How to Make Trade in Foreign Market …!!
Investors like to explore different markets. It provides them the opportunity to learn from different markets as well as helps them in diversifying their portfolio. But many investors rarely see the global equities as a diversified means as they have a strong belief that Indian stock market will outperform their peers. But it’s mainly remains a myth. There are various instances where global companies have outperformed the Indian counterpart with high margin. In case, if an investor had invested a modest amount of $100 in Amazon’s opening IPO, which was at a price of $18 per share, it would have given enormous returns of approx. $1,20,762 .
Similar is the case with Apple, which has given good returns to its investors. Various US stocks like Apple, Amazon, Google and Facebook have provided great returns to the investor in a short period. Apart from that, they are also showing upward trend. If you are thinking to take a position in foreign markets, it’s not a big deal. But before investing in foreign market, an investor must look for the reason why he wants to invest in the foreign market:
- Better opportunities: Foreign market does open a window of better opportunities. Once an investor starts investing in a foreign market, you can hunt for good opportunities across different markets.
- Diversification of the portfolio: Investing in the foreign market does provide diversification and reduce risk. Suppose in case if the domestic stock market is in a bear market, due to local reasons. Then investing in the foreign market will reduce the risk of your portfolio.
- People want to invest in favourite companies: Companies like Amazon, Facebook, Apple and Google are favourite companies to the investor, as they have exponentially increased the wealth of the investor over the course of time. So, they trust these companies to make a stable return in future.
Let us understand the various ways to create an international equity portfolio. There are mainly four routes to taking exposure in the market abroad.

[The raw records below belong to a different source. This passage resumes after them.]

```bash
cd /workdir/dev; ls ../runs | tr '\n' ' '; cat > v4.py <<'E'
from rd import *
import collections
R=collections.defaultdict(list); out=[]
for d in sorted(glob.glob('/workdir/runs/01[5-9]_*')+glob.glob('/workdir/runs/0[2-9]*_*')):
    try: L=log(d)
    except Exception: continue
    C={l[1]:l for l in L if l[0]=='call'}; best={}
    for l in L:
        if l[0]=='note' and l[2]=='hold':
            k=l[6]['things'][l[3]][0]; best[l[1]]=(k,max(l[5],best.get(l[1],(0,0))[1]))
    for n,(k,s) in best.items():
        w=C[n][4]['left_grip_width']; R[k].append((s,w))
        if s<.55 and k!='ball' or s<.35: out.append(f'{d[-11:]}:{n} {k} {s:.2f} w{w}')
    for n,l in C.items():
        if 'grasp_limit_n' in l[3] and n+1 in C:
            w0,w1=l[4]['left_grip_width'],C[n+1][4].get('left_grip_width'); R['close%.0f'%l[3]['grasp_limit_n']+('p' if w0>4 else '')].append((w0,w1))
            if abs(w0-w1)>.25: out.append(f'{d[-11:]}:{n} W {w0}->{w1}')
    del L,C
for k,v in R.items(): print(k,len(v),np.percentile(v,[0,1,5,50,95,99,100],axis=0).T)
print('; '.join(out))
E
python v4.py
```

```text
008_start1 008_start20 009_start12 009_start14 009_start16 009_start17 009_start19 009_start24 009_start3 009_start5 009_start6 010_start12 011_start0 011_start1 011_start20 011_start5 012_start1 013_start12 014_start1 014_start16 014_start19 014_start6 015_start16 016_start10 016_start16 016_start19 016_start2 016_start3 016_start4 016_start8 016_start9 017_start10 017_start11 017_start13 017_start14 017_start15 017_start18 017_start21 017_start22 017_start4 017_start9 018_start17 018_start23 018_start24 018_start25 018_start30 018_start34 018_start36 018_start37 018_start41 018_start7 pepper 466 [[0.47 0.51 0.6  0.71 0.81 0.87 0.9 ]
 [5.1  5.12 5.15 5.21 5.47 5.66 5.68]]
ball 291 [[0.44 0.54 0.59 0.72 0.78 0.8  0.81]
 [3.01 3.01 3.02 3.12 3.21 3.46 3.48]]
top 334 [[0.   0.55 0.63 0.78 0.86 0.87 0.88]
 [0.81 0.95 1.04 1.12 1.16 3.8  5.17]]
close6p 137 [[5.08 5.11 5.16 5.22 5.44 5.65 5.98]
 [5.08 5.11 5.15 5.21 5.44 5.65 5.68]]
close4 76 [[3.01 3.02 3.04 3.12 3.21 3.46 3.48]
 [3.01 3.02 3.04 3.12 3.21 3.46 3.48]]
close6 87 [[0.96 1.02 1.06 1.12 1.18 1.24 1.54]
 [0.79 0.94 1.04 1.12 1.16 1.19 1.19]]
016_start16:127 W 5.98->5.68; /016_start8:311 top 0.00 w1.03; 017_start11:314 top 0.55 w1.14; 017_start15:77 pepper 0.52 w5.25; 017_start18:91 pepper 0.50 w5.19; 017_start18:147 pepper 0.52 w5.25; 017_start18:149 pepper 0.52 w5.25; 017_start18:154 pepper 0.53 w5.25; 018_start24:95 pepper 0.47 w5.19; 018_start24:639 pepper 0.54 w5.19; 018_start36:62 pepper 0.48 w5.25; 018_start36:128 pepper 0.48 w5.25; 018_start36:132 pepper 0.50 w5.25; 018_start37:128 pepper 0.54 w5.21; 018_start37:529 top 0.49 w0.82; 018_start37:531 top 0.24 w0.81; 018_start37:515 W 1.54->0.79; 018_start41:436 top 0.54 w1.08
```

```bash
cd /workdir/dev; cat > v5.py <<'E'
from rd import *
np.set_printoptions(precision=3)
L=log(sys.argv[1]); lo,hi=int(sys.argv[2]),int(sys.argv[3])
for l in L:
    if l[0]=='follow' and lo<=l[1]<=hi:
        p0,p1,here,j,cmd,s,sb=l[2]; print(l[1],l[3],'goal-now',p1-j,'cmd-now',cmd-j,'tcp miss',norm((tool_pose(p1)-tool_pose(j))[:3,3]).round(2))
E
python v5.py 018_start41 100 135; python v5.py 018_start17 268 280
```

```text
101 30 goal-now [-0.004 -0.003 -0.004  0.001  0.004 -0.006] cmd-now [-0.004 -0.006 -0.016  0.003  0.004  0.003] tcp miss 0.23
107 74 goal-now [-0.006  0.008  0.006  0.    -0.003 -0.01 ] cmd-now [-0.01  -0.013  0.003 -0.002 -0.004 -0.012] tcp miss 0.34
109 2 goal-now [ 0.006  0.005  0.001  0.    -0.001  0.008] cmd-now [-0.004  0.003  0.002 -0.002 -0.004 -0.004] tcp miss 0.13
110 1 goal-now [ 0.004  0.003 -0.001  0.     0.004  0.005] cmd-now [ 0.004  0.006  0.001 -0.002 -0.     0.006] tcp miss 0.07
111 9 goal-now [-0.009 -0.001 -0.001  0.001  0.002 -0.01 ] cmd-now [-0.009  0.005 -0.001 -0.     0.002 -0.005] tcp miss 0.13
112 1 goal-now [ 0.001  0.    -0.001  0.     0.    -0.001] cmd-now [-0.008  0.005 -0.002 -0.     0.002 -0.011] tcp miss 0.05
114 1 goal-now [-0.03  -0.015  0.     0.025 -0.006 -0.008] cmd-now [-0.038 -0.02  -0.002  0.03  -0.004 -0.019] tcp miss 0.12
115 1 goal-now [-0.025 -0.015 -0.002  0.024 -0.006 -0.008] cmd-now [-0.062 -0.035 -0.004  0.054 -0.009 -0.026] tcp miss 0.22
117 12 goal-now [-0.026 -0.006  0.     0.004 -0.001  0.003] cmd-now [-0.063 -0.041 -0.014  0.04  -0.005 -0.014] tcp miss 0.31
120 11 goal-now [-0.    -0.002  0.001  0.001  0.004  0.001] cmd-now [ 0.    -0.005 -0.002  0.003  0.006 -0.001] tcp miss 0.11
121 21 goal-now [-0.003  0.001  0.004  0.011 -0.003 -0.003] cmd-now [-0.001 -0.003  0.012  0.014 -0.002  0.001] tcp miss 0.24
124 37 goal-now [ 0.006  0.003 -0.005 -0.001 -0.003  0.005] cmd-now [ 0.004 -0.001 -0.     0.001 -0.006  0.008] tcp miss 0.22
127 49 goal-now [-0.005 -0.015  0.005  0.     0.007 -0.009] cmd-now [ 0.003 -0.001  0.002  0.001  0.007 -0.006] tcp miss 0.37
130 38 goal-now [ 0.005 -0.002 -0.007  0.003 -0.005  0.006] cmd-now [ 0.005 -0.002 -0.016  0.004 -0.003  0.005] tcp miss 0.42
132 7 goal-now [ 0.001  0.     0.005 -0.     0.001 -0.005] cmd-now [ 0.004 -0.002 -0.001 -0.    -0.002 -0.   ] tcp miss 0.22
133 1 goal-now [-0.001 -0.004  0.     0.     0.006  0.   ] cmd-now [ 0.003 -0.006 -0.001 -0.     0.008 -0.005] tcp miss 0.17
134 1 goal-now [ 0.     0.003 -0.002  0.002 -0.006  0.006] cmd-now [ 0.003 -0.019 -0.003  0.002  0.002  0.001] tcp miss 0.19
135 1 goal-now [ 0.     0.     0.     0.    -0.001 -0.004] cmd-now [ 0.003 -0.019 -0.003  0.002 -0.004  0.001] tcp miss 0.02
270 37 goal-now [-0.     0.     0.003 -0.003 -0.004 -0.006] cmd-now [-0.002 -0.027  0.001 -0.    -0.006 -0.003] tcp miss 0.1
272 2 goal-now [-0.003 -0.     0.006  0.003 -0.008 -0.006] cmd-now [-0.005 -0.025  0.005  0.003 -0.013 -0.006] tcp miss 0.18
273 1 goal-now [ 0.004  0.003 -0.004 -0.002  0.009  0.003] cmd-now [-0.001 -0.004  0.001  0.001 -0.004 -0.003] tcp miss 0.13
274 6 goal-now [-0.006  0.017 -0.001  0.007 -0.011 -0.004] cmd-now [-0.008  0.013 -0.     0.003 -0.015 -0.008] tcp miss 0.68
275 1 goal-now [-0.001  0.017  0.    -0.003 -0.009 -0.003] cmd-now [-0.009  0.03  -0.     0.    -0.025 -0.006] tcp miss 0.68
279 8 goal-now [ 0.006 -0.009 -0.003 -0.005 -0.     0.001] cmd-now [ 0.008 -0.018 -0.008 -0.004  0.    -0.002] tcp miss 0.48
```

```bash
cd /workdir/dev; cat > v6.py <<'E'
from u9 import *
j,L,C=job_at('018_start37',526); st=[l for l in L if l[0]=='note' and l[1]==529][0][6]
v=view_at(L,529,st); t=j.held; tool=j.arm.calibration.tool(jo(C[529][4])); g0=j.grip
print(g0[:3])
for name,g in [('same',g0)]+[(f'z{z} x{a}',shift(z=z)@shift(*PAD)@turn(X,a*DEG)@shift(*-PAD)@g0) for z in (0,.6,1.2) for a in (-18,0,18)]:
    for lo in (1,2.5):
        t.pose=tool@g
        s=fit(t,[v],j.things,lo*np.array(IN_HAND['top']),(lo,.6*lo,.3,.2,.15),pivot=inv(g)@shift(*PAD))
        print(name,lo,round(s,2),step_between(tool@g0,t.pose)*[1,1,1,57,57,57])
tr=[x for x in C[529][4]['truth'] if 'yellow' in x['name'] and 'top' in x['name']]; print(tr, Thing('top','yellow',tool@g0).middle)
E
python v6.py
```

- The first one is to buy the mutual fund; which stocks are listed on exchanges outside India.
- The second is to buy ETF or Exchange Traded Fund using a trading account. ETFs are quite like mutual funds.
- The third way is to buy ETFs investing in a foreign stock market, which is listed on foreign exchanges. This requires a special trading account with international broking firm.
- The fourth way is to buy direct equity from the firm using the same trading account. As per RBI notification guidelines, an Indian investor can invest up to $250,000 per year in the foreign markets.
To invest in foreign stock market, an Indian investor must do following things:
- Open an account with Indian broker having tie-up with foreign brokers.
There are various Indian brokers such as HDFC, ICICI Direct, Kotak security and Reliance money who have tied up with other foreign brokers who provide this facility.
- Open an account with foreign broker:
Few International brokerage firms such as Charles Schwab, Interactive brokers, TD Ameritrade permits Indian citizens to set up an account and trade in US Stocks, mutual funds.
- Buying Indian MF/ETFs with global equities:
There are several mutual funds, ETFs who invests in international market. You can invest in those ETFs to indirectly invest in the foreign market.
*Mutual fund investments are subject to market risks. Please read the scheme information and other related documents carefully before investing.